NCAA Tournament appearances: 2004 (national champions), 2005 (national champions)

Other honors: 2004 All-Final Four Team, 2005 Final Four Most Outstanding Player

What others say: “Arguably he had one of the most noteworthy careers in the long and tradition-rich history of Stevens Point basketball. He’s the career leading scorer, leading rebounder and second in career assists, which tells you how complete a basketball player he was. He’s the most complete player I’ve ever coached, and on top of it, he had one of the most positive competitive attitudes I’ve ever been around. He hated to lose. He and the other leaders on those teams made it difficult for the others to not play their best. I’ve also seen those kind of players put too much pressure on themselves, but he had a great balance between forgiving himself for his mistakes and pushing himself to put better.”
– Jack Bennett, UW-Stevens Point coach

Career synopsis: Kalsow started all 121 games of his four-year career and was the epitome of a complete player. He ended as UWSP's career leader in points and rebounds and he was No. 2 all-time in assists, a stat usually attributed to point guards. Bennett coined the term "point forward" to describe Kalsow and often compared him to Larry Bird. Early in his career, Kalsow utilized his size, strength and athleticism to punish his foes in the post, while later in his career, he developed an equally punishing outside game, shooting nearly 50% from beyond the three-point line as a senior. He always looked for the open player and got the ball to teammates at the most opportune time. And when he was called upon, Kalsow hit the "big shot," as he did to win the 2004 national title, though, through his play, the game was usually out of reach long before the final buzzer.

Center Jeff Gibbs
Otterbein, 1999-2002

Jeff Gibbs All-American years:
2000 (honorable mention), 2001 (second team), 2002 (first team)

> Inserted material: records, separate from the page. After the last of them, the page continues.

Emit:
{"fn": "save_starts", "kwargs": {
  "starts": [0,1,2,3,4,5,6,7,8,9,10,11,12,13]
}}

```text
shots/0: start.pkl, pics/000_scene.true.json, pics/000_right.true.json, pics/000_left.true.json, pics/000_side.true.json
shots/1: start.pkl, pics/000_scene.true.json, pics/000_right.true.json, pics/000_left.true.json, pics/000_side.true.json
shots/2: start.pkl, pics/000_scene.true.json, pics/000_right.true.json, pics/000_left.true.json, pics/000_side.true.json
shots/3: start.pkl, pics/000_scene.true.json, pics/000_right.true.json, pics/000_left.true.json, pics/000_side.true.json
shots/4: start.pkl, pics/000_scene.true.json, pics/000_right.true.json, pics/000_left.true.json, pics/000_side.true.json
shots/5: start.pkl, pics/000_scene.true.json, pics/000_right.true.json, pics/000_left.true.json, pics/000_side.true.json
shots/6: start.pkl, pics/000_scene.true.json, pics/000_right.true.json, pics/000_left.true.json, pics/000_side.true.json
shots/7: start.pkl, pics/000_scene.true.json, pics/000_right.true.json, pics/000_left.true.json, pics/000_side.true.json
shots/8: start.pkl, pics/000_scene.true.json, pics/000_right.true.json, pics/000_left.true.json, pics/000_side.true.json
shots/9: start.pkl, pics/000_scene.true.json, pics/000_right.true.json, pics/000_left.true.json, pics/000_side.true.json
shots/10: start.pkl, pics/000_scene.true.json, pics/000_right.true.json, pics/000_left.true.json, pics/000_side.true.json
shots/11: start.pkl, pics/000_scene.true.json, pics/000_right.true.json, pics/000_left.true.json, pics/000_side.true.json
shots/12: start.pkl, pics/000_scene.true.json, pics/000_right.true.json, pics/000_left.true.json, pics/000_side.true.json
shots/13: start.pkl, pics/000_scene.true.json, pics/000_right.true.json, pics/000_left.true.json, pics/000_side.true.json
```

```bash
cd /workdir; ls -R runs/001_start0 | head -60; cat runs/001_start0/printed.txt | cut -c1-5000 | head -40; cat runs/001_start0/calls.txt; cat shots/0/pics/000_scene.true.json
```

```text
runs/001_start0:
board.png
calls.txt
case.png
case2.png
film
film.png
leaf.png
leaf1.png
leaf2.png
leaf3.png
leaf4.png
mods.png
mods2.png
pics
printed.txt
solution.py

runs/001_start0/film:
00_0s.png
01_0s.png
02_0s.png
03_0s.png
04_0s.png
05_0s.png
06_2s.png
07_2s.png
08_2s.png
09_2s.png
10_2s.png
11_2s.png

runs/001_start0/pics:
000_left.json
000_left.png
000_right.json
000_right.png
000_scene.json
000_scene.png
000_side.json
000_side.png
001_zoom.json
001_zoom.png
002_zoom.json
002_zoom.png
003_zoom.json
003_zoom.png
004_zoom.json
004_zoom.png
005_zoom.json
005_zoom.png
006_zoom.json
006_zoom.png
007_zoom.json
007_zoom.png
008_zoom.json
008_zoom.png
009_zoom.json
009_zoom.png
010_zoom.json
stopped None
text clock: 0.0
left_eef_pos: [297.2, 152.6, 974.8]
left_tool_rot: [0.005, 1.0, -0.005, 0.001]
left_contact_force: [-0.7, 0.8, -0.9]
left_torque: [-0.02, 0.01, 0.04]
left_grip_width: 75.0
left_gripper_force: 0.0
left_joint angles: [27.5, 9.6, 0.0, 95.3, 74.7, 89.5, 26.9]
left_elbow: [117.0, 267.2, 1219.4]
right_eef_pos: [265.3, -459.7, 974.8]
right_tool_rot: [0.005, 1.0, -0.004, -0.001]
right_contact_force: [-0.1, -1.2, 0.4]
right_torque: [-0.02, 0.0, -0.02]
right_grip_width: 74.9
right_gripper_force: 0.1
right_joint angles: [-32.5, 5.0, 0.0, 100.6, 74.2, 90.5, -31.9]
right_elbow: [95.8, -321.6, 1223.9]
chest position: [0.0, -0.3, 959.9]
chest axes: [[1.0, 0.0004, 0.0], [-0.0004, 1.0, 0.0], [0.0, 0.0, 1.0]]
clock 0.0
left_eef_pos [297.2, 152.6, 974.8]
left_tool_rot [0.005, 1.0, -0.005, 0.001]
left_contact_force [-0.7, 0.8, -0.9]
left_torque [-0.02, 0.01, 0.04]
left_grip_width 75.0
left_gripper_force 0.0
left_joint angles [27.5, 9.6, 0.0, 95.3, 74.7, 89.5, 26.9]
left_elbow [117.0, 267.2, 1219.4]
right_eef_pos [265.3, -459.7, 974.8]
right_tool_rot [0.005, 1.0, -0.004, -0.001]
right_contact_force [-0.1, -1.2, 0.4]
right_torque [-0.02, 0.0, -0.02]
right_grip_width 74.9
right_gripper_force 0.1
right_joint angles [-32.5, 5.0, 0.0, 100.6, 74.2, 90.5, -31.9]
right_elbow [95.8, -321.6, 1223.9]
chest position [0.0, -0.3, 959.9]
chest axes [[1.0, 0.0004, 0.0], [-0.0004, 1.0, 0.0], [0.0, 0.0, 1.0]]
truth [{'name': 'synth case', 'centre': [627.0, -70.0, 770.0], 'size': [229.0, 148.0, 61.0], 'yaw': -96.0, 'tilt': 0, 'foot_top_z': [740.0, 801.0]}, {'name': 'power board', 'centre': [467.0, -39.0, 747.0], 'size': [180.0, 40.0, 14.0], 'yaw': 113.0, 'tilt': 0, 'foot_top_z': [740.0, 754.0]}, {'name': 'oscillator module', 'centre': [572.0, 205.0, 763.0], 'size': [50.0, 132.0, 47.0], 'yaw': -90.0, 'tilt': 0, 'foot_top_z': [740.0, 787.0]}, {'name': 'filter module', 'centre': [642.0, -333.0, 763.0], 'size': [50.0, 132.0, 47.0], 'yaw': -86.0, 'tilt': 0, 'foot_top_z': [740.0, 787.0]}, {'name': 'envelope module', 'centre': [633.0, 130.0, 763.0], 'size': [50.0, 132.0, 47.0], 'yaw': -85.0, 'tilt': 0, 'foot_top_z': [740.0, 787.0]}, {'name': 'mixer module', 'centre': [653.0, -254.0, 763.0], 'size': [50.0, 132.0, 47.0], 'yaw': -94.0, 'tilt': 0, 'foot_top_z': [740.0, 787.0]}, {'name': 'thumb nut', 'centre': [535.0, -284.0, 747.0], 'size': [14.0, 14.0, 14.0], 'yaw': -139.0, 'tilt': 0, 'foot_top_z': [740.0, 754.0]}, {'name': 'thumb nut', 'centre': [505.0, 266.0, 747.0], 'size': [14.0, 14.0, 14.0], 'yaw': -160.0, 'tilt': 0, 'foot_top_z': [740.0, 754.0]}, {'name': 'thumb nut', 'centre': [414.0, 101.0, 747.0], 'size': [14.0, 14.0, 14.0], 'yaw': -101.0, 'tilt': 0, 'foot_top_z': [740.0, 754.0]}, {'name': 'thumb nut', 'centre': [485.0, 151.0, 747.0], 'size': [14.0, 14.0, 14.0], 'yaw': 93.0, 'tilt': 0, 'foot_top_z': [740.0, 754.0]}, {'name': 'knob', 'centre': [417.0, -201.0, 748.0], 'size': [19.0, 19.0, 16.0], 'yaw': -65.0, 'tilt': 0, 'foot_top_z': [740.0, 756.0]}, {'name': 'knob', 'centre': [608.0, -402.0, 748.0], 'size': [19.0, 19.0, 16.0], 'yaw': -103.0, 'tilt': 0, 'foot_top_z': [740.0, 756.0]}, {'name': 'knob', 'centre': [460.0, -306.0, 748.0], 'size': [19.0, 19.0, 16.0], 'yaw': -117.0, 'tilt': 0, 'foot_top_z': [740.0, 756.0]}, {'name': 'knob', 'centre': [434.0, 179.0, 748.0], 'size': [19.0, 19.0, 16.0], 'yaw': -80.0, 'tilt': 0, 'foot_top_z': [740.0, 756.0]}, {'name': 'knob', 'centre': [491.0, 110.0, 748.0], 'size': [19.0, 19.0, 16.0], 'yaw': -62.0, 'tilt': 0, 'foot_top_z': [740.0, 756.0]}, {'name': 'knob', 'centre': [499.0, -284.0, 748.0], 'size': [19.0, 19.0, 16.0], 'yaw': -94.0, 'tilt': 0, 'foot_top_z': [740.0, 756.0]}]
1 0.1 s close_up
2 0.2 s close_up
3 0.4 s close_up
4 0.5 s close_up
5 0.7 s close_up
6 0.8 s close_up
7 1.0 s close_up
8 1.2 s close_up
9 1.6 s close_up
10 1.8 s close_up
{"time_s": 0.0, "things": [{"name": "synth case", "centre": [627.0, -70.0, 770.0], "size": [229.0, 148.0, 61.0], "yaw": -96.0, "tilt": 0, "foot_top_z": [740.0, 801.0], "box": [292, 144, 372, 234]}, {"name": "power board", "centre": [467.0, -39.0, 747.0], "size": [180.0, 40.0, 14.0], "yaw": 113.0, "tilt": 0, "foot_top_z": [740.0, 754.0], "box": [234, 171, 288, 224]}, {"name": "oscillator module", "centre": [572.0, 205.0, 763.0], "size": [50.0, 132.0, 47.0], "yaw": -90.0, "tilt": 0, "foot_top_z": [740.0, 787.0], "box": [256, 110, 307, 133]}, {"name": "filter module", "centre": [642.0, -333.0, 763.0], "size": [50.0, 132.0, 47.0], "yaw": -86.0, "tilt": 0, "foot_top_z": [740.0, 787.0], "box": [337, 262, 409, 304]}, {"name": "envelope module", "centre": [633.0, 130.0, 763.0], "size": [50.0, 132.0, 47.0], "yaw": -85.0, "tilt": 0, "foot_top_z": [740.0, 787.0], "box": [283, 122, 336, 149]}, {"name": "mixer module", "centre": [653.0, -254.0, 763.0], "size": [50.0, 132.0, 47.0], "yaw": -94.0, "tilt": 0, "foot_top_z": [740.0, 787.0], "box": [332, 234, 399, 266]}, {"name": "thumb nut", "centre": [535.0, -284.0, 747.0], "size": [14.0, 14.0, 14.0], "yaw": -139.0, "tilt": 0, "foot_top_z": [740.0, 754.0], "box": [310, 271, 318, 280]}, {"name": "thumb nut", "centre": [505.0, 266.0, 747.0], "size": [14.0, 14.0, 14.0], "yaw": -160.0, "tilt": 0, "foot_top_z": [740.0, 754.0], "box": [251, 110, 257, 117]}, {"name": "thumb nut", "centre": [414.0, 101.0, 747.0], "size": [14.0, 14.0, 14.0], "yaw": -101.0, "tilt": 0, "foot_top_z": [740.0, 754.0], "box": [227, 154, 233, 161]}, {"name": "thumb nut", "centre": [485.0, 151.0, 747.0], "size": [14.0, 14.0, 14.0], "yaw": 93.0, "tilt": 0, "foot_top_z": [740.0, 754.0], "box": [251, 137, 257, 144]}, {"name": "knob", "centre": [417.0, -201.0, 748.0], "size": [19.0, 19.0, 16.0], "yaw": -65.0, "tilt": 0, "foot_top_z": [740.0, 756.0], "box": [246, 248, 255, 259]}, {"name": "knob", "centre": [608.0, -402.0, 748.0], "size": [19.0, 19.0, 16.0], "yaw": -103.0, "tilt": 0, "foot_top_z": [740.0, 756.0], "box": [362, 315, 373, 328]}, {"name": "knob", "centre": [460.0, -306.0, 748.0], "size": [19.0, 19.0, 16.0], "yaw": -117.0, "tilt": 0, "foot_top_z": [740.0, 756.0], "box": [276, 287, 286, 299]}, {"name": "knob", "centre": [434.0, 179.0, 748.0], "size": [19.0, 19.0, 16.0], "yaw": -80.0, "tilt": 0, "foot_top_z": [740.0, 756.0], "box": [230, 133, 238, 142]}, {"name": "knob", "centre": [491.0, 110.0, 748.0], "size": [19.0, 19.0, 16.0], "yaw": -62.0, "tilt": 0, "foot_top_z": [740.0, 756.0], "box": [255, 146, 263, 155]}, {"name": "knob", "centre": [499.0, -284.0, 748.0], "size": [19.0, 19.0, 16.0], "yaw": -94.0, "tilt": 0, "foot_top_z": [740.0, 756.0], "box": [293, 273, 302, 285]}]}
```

Conference honors: 2000 Player of the Year, 2002 Player of the Year

NCAA Tournament appearances: 1999 (second round), 2002 (national champions)

Other honors: 2001 All-American tight end, 2002 Final Four MVP

What others say: “He was respected by faculty, staff and students for his easy going, humble and friendly personality.  He was a leader on and off the court.  The work ethic that led to his and the teams’ success, set the example for all athletes.”
– Dick Reynolds, Otterbein coach

Career synopsis: Gibbs was the most unlikely big man to win a national title in the decade, if not the most unlikely big man on any team. That’s because the term “big” is used loosely. Gibbs was listed at 6-3 and certainly played like he was 6-7. But when he played tight end for the Otterbein football team, he was listed at 6-1, and that was far more accurate. Regardless, Gibbs’ athleticism and leaping ability let him make plays bigger men couldn’t. Over the course of his career he scored 1,924 points and had 1,496 rebounds, capping it with an incredible 25-point, 25-rebound performance in the national title game. He shot 63.8 percent from the floor for his career.